Fukuma M, Hiraoka Y, Sakurai H, Fukasawa T
Division of Chemotherapy, Keio University School of Medicine, Tokyo, Japan.
Yeast. 1994 Mar;10(3):319-31. doi: 10.1002/yea.320100305.
We have developed a procedure to purify nucleosomal assembly-competent histones as a mixture of H2A, H2B, H3 and H4 from isolated nuclei of the yeast Saccharomyces cerevisiae with a purity of 70-80%. The mixture contained each of the histone subunits approximately at the equi-molar ratio. Plasmid pBR322 DNA was assembled into nucleosomes with the purified yeast histones in the presence of nucleoplasmin from unfertilized eggs of the frog Xenopus laevis. The efficiency of assembly of yeast histones was comparable to that of core histones purified from HeLa cells. The length of DNA fragment wrapping around a core histone particle and the molar ratio of histone components in an assembled nucleosome particle were estimated to be 150 +/- 10 bp long and H2A:H2B:H3:H4 = 1.0:0.9:0:9:1.0, respectively.

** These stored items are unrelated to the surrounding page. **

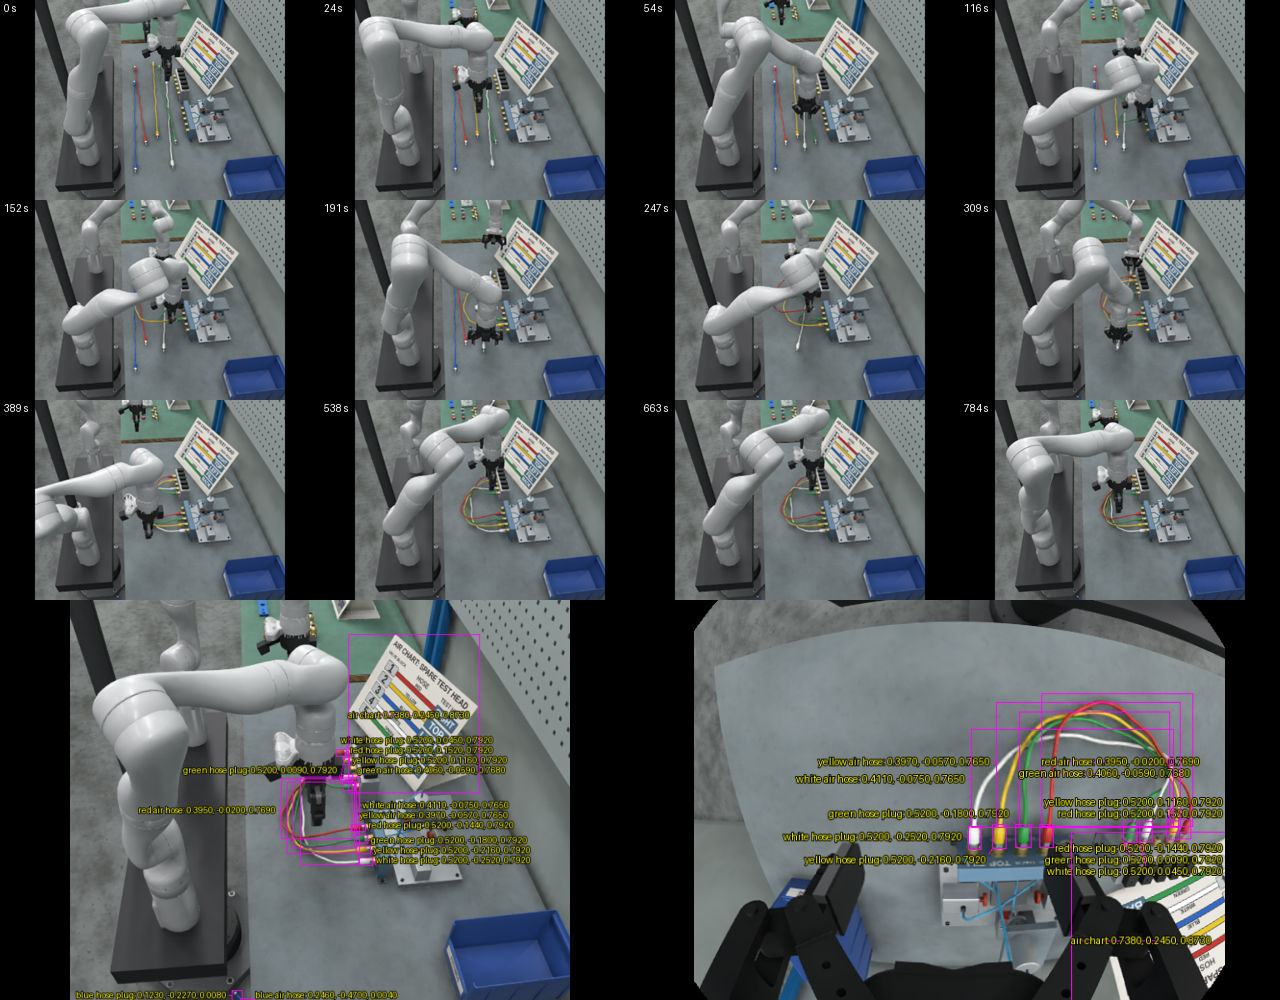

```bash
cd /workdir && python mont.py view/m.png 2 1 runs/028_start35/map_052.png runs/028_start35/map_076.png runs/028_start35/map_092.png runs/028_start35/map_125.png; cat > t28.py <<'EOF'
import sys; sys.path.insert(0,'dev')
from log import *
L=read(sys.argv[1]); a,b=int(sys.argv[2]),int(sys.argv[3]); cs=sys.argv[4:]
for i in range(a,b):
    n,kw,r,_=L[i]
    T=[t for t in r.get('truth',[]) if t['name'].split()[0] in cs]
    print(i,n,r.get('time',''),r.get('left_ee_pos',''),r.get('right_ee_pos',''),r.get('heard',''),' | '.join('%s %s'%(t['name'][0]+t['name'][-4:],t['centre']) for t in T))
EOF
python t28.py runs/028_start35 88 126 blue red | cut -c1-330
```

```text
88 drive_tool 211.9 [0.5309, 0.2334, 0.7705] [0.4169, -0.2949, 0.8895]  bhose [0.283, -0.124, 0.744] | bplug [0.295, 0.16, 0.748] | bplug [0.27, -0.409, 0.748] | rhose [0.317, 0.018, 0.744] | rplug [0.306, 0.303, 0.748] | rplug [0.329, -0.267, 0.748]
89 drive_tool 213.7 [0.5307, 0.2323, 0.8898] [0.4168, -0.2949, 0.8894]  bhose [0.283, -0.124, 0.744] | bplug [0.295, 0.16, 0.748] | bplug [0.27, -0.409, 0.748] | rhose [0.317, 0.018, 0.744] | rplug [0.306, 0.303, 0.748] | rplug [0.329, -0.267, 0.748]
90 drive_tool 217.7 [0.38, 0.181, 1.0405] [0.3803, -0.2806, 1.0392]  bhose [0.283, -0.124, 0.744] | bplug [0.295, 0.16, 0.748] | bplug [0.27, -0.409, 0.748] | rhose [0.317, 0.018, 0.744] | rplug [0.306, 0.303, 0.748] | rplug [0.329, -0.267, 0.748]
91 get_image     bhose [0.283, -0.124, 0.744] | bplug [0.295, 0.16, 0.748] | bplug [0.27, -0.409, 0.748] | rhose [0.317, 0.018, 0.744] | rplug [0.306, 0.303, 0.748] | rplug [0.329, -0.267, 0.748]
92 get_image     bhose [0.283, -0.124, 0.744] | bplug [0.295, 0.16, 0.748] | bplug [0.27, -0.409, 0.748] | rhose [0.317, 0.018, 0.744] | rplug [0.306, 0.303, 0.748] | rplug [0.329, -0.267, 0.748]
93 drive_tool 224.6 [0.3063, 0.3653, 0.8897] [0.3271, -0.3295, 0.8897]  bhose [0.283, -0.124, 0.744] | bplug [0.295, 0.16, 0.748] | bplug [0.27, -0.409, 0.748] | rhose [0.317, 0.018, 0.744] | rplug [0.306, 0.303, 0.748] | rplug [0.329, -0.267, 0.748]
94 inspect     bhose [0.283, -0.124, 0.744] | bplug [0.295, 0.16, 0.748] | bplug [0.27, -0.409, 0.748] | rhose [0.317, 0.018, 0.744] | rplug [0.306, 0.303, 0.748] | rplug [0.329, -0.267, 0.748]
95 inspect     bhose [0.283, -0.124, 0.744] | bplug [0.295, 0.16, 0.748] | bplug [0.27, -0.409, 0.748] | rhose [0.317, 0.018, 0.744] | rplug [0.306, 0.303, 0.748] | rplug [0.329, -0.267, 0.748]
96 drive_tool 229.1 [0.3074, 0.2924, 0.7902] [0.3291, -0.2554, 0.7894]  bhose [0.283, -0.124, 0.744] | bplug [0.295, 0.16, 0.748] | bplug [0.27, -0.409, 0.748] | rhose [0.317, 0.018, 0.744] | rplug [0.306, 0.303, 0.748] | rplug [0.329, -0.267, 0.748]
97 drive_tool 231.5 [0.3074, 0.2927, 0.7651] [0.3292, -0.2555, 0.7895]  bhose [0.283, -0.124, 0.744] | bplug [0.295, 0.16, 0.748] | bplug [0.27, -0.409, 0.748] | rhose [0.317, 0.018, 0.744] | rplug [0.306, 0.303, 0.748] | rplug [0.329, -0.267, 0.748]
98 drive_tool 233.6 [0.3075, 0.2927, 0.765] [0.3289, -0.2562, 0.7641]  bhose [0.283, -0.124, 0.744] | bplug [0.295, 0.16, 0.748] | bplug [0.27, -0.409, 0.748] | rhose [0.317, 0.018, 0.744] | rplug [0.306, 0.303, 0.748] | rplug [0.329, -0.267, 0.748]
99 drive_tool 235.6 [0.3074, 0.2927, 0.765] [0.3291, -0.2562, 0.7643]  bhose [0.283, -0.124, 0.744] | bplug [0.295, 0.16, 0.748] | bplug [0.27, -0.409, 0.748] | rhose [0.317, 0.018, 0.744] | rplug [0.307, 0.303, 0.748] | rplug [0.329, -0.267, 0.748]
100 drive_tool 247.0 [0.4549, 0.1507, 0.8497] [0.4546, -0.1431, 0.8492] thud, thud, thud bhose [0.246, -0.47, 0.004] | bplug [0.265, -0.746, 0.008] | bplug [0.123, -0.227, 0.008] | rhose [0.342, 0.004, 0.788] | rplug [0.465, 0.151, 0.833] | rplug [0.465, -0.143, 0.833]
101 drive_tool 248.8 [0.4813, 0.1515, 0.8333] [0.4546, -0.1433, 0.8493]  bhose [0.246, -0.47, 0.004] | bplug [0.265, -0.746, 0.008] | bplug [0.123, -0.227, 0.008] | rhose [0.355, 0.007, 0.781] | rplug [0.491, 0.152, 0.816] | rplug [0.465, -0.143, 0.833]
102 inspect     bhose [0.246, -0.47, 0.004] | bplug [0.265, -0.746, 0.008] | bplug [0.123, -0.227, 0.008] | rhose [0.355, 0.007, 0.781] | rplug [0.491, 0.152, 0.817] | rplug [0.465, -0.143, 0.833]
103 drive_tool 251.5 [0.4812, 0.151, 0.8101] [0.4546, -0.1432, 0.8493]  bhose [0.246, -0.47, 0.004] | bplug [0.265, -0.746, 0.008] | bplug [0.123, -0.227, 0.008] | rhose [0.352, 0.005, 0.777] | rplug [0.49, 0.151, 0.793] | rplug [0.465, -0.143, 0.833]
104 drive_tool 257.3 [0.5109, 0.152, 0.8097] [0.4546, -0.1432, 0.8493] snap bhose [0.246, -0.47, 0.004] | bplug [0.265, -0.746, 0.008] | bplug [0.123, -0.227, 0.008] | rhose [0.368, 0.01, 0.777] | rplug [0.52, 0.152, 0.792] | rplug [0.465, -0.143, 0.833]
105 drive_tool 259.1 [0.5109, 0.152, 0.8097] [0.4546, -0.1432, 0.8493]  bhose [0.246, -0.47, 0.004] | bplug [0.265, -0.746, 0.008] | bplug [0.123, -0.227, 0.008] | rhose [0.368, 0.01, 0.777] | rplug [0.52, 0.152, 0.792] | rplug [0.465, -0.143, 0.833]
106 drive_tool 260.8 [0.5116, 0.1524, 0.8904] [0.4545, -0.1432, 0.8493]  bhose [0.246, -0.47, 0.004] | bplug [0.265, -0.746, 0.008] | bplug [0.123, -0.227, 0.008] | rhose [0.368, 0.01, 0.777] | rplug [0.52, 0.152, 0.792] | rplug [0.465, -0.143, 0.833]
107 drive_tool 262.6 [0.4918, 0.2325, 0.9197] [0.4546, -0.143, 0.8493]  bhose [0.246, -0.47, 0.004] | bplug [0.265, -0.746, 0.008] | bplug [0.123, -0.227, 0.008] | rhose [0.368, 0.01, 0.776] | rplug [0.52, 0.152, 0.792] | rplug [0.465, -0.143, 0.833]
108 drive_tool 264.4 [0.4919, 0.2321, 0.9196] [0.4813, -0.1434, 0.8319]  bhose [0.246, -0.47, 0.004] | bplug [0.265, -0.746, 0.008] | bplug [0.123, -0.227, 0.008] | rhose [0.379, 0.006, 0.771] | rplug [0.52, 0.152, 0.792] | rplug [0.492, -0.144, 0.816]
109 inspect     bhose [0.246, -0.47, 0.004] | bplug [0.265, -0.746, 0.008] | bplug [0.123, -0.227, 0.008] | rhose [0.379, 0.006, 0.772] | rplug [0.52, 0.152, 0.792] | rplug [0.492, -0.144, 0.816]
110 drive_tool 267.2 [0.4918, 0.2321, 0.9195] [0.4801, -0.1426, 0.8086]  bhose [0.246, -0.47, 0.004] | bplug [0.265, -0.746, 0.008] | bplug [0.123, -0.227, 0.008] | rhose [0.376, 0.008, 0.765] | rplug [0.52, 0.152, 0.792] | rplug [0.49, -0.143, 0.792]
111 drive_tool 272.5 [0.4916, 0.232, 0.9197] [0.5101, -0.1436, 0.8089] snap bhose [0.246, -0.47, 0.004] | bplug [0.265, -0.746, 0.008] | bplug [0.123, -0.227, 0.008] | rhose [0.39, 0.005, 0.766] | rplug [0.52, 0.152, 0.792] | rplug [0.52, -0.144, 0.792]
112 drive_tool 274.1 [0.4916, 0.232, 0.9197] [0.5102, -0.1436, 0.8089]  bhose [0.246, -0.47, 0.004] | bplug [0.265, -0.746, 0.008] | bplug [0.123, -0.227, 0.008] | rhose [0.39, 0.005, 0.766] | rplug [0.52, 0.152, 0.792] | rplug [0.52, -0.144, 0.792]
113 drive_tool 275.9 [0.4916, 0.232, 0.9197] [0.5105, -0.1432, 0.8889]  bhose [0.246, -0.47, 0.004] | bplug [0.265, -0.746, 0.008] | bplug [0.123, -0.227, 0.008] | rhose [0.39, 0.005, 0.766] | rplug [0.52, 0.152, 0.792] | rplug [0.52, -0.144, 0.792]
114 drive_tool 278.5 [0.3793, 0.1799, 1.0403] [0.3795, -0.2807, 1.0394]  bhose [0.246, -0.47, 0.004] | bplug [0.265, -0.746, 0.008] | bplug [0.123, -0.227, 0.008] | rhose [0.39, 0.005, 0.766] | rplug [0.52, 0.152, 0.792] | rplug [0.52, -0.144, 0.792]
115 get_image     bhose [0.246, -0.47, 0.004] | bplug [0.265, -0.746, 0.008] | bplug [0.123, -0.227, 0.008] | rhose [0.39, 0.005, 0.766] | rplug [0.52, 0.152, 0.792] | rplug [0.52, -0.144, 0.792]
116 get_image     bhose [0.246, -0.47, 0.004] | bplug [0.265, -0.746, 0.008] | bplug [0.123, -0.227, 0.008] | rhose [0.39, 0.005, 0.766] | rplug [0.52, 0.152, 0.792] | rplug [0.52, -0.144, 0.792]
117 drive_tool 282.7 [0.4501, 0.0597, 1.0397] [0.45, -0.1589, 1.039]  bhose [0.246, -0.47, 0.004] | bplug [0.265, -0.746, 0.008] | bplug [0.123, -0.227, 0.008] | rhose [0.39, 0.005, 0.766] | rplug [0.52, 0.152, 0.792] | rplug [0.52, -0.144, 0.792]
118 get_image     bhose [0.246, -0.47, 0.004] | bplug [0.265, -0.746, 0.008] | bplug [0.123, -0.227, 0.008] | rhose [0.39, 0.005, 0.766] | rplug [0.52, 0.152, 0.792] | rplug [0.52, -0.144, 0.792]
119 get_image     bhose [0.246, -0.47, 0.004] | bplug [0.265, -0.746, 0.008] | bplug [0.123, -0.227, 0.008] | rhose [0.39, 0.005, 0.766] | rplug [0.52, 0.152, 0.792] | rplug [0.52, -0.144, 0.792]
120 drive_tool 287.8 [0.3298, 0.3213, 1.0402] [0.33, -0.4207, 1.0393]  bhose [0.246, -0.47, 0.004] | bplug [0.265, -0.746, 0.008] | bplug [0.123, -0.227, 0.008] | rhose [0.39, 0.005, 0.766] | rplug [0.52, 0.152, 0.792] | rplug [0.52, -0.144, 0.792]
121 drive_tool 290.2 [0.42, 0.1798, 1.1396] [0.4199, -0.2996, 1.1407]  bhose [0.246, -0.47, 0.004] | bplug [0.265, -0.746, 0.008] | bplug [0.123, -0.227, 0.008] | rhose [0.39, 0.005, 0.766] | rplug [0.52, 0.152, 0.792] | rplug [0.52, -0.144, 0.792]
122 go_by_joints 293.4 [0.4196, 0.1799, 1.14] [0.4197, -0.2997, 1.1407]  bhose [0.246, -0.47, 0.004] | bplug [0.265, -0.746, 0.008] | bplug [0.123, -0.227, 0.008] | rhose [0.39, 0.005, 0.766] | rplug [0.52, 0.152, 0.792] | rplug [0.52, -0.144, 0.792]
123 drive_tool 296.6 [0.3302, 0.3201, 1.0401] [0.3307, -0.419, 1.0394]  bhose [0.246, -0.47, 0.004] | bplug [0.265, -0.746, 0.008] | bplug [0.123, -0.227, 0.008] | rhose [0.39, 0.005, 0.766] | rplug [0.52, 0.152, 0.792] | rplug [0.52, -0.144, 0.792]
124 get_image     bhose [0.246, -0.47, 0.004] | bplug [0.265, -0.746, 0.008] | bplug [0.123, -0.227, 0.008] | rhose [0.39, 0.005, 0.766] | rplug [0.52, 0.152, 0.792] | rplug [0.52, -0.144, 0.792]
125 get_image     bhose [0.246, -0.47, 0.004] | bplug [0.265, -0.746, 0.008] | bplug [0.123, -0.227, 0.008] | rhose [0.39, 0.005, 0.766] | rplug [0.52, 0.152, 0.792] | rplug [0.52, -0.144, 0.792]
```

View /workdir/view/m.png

我们已开发出一种程序,可从酿酒酵母的分离细胞核中纯化出具有核小体组装能力的组蛋白,其为H2A、H2B、H3和H4的混合物,纯度达70 - 80%。该混合物中每个组蛋白亚基的含量大致为等摩尔比。在存在来自非洲爪蟾未受精卵的核质蛋白的情况下,将质粒pBR322 DNA与纯化的酵母组蛋白组装成核小体。酵母组蛋白的组装效率与从HeLa细胞纯化的核心组蛋白相当。包裹在核心组蛋白颗粒周围的DNA片段长度以及组装的核小体颗粒中组蛋白成分的摩尔比估计分别为150 +/- 10 bp长和H2A:H2B:H3:H4 = 1.0:0.9:0.9:1.0。